Até multinacionais fazem parte do cadastro de devedores da Fazenda nacional. A química e produtora de plásticos Braskem, formada a partir da fusão de seis empresas do grupo Odebrecht, tem dívidas de R$ 2,6 bilhões. E a Unilever, que atua em diversos segmentos, como alimentação e higiene pessoal, acumula R$ 1 bilhão em dívidas.

Dados divulgados em agosto pela Procuradoria-Geral da Fazenda Nacional indicam que o total de débitos inscritos na Fazenda é de R$ 1,162 trilhão.
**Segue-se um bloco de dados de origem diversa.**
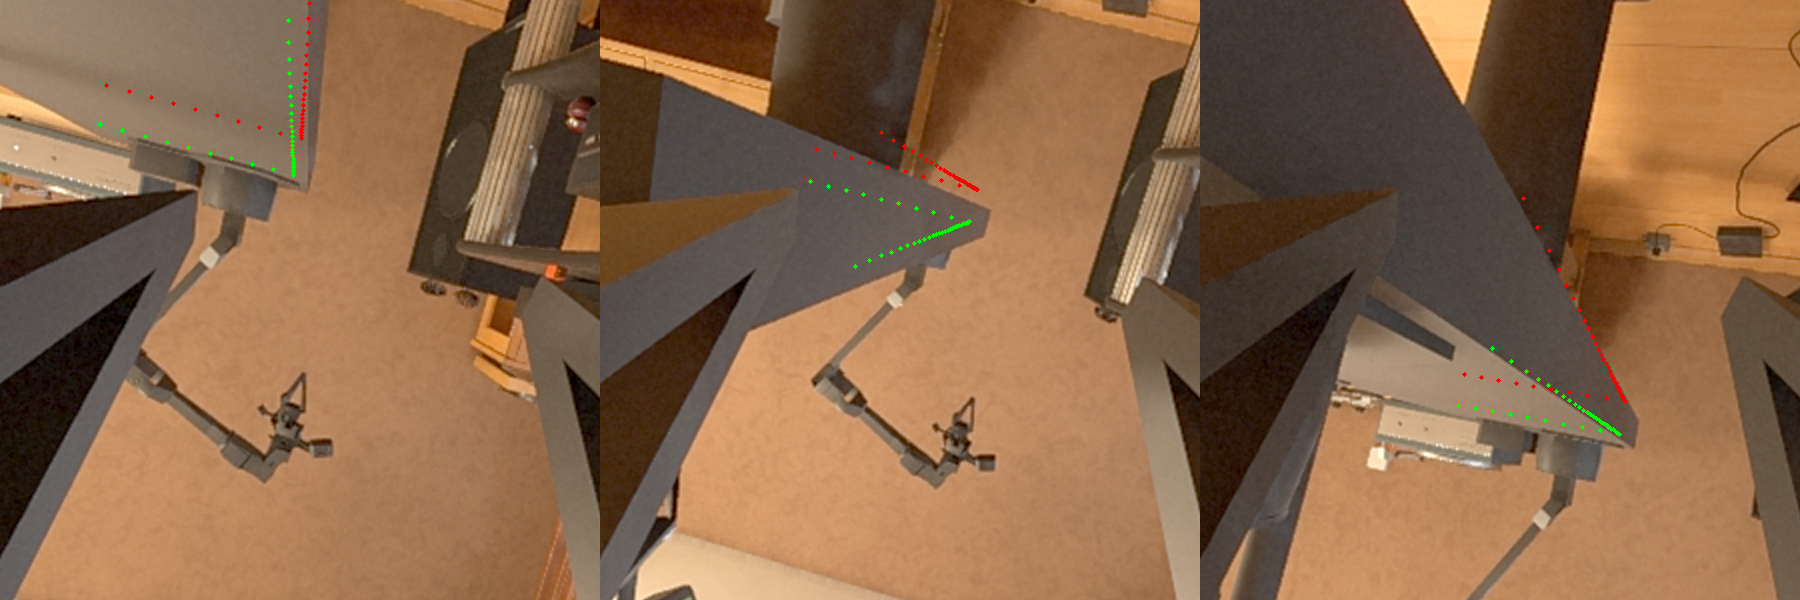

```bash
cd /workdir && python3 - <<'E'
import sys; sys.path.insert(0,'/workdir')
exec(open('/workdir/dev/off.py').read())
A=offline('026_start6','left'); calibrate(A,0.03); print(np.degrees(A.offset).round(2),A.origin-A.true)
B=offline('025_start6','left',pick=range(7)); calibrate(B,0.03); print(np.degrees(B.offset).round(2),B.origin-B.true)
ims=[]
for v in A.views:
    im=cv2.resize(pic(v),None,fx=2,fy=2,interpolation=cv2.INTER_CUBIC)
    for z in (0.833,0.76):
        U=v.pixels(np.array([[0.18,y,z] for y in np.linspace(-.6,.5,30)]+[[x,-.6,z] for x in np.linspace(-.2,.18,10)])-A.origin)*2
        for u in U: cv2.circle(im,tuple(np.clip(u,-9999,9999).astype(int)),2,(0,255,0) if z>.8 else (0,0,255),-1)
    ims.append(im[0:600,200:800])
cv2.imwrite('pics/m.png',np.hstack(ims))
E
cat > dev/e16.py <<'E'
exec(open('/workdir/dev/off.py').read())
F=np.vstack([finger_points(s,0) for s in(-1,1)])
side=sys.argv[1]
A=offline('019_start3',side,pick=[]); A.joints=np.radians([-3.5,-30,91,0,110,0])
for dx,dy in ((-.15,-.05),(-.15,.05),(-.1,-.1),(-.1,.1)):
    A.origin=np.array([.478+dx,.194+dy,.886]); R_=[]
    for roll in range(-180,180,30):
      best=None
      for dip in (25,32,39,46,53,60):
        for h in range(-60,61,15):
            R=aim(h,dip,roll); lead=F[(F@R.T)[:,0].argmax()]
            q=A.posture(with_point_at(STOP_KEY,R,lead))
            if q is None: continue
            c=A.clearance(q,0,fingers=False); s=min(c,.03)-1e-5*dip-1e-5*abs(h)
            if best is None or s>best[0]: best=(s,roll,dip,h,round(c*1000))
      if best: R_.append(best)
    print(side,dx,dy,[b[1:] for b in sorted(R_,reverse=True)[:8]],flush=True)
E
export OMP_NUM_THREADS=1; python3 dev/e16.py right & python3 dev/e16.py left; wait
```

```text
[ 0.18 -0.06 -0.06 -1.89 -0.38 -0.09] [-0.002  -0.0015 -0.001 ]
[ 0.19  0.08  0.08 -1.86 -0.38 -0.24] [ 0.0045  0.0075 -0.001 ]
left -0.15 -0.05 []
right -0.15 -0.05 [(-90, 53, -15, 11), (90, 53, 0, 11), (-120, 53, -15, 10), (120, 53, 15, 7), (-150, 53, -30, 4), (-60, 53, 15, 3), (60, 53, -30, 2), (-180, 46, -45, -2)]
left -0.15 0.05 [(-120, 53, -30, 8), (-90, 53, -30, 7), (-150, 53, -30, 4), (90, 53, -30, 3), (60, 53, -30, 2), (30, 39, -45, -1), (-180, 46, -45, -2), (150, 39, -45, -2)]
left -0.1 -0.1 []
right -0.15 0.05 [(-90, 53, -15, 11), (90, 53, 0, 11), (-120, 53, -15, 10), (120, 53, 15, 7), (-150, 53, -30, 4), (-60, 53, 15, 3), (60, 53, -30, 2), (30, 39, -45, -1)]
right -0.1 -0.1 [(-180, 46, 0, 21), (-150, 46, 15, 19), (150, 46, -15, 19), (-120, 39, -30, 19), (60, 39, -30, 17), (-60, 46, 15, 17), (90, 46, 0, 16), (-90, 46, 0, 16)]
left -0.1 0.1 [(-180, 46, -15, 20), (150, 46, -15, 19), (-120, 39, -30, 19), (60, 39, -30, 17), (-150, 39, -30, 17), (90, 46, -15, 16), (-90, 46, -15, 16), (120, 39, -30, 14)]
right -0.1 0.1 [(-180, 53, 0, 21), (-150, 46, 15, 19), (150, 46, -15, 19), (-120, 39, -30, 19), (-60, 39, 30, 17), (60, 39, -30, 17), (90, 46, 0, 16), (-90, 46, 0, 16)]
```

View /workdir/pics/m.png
O valor equivale a 20% do Produto Interno Bruto (PIB) nacional e é 500 vezes maior do que o que teria sido desviado da Petrobras, no esquema revelado pela Operação Lava Jato, e 50 vezes o que se descobriu na Operação Zelotes, que investiga justamente um esquema de sonegação.

O Sindicato Nacional dos Procuradores da Fazenda (Sinprofaz) estima que as perdas com a sonegação somente neste ano chegarão a R$ 500 bilhões. Segundo o Sinprofaz, 62% dessa dívida pertence a grandes empresas. O setor de indústria de transformação ocupa o primeiro lugar na sonegação de impostos, acumulando R$ 236,5 bilhões. Em segundo lugar estão comércio e serviços, com R$ 163 bilhões. E, em terceiro, aparecem os bancos privados, que sonegaram R$ 89 bilhões. (RBA)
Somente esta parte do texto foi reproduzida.